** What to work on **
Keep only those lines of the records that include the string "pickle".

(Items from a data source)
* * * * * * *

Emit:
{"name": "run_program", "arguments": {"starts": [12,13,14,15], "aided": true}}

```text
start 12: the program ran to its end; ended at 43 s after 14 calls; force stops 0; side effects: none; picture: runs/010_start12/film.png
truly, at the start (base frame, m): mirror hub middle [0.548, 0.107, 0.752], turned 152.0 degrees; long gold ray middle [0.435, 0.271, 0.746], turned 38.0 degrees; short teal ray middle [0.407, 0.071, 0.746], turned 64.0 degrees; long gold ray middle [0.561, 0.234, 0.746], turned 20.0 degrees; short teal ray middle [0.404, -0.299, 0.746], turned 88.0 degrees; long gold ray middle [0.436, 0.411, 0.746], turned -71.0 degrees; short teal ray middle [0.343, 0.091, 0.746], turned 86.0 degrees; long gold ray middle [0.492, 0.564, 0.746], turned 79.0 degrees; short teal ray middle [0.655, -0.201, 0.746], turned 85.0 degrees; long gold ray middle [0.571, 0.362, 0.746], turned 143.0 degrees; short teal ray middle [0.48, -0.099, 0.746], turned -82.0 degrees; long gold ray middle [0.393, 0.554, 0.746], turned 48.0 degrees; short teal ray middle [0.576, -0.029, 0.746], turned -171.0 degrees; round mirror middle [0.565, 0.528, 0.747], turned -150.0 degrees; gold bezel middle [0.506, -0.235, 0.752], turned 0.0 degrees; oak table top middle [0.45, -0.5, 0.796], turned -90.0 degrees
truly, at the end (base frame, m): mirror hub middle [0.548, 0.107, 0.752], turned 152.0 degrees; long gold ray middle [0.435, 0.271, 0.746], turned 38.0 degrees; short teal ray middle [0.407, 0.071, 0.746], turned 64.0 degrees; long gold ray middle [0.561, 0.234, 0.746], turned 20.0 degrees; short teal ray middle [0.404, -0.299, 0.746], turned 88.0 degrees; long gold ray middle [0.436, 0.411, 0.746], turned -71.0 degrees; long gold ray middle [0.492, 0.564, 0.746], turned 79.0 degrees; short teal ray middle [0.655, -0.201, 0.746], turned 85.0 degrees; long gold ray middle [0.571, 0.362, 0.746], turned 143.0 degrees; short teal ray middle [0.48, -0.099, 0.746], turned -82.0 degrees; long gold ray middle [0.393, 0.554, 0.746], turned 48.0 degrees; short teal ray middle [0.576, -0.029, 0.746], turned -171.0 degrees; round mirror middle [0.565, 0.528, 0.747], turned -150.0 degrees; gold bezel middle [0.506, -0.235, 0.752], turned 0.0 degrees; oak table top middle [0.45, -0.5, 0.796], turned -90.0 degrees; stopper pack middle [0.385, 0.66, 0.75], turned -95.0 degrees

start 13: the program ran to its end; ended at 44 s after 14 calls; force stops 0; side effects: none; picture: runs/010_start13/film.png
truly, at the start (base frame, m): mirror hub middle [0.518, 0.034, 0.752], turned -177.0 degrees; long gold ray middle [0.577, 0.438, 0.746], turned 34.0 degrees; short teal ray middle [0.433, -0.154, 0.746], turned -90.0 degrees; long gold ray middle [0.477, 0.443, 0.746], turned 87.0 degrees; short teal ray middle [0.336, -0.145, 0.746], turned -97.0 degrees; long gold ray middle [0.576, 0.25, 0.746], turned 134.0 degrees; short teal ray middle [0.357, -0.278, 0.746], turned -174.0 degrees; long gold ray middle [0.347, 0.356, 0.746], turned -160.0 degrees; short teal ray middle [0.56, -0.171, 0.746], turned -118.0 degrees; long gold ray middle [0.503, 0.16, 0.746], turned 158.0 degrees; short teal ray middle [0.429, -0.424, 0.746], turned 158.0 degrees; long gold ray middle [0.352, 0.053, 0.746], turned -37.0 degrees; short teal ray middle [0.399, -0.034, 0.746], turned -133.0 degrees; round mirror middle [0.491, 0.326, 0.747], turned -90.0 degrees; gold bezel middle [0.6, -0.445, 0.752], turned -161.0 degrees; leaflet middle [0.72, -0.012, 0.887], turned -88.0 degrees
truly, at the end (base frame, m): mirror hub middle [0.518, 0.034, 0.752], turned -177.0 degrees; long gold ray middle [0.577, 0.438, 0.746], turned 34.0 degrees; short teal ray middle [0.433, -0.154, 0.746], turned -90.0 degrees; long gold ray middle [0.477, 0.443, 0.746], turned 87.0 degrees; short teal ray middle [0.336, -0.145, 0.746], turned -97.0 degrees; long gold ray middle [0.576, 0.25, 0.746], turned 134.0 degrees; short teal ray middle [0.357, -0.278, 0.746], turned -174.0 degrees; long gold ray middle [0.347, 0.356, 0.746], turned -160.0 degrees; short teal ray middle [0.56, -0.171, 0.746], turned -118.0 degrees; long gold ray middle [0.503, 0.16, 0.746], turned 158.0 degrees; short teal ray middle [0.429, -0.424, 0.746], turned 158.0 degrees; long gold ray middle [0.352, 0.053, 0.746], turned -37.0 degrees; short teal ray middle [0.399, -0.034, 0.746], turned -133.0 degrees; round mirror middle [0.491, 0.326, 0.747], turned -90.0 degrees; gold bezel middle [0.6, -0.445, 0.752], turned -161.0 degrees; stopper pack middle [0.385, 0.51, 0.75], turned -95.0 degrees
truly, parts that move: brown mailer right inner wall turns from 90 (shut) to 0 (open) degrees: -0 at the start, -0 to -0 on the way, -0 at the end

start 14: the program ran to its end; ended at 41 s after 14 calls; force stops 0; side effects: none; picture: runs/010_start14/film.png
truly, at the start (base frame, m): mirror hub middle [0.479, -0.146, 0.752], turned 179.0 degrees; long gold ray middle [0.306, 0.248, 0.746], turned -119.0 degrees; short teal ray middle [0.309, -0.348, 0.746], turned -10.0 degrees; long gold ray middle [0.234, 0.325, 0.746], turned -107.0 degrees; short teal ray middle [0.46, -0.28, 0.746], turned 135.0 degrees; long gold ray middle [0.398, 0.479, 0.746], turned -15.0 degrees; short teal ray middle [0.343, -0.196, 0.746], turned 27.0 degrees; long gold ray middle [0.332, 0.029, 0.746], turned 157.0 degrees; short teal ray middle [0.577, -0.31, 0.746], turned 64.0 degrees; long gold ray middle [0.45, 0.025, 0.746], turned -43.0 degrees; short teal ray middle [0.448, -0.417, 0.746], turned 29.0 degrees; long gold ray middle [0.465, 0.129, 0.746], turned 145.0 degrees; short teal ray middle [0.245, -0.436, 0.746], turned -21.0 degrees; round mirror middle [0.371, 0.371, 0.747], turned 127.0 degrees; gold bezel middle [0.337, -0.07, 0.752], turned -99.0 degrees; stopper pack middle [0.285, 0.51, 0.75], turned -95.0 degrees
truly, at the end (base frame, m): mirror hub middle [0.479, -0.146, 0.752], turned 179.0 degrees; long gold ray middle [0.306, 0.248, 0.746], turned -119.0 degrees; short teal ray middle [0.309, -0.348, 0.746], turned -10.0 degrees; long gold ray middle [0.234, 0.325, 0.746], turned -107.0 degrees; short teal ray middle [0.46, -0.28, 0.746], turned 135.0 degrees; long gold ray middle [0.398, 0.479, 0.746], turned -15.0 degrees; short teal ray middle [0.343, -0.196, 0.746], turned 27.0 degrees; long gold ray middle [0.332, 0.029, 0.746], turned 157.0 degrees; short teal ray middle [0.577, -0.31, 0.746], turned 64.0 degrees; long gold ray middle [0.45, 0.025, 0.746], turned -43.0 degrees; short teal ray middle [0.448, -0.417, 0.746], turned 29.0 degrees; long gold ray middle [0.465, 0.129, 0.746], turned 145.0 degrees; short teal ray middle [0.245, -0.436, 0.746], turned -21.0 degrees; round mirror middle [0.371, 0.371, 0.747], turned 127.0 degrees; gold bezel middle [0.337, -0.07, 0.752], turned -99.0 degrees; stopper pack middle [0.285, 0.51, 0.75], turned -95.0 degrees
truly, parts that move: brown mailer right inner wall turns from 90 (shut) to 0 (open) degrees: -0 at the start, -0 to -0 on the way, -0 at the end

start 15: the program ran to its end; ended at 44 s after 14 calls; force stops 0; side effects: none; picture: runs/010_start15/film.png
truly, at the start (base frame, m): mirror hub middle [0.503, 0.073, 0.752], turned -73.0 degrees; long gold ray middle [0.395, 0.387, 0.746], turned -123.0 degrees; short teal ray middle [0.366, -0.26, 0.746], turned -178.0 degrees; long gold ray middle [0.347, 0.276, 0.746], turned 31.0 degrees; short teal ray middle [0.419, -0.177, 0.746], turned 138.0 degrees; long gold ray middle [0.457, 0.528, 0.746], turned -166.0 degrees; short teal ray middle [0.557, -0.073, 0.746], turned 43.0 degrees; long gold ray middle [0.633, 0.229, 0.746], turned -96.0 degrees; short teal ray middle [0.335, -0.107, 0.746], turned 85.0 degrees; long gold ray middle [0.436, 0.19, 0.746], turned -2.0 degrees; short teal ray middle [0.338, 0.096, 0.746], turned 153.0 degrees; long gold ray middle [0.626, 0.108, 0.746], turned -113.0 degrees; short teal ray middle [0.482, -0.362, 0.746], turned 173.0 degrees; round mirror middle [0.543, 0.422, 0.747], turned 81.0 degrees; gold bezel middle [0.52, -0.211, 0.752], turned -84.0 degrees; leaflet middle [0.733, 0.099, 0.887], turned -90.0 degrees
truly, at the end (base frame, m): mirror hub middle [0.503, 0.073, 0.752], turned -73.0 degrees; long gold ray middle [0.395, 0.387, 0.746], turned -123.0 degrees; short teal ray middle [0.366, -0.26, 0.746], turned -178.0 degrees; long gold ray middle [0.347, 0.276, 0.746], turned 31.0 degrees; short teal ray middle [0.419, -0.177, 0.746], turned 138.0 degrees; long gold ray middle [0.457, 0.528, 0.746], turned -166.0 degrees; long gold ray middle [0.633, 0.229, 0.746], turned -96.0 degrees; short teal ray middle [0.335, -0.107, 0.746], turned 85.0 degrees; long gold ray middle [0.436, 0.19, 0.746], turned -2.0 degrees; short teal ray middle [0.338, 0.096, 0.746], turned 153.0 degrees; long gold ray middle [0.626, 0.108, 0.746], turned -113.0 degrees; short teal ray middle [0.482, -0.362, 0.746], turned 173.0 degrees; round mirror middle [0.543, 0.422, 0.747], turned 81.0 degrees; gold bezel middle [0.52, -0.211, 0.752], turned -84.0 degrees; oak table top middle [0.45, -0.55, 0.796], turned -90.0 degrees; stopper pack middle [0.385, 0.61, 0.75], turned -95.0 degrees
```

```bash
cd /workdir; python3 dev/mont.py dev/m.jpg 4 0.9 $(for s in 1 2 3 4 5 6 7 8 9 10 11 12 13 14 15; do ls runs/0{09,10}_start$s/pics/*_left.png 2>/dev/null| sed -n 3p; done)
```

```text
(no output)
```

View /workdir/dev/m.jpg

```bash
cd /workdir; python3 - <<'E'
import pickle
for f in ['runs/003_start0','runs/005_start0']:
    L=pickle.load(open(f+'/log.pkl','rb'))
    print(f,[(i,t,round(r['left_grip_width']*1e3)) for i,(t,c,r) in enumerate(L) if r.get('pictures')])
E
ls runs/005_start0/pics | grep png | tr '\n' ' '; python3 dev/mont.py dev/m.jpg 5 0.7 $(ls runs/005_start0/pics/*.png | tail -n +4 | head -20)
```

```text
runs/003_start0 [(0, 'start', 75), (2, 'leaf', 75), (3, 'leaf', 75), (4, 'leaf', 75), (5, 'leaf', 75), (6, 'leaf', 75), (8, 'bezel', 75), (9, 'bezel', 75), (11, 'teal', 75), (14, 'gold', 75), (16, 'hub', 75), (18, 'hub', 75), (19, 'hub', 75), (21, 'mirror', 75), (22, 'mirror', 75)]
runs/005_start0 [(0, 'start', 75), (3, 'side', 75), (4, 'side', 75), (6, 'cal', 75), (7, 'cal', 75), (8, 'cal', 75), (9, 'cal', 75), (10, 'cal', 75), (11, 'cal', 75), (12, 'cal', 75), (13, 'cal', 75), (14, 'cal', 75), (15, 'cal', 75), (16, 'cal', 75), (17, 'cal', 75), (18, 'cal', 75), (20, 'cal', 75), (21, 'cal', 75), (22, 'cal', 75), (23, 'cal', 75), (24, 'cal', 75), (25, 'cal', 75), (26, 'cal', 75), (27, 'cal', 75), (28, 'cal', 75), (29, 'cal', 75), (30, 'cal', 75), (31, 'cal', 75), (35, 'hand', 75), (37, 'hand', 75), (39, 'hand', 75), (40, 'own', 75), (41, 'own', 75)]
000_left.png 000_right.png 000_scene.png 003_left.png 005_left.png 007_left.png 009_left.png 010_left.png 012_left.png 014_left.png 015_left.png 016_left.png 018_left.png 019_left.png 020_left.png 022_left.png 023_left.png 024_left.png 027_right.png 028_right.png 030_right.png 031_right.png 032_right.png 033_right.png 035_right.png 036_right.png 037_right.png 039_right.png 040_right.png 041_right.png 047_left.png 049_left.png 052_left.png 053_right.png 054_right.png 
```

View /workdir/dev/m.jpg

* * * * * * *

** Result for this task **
import pickle
    L=pickle.load(open(f+'/log.pkl','rb'))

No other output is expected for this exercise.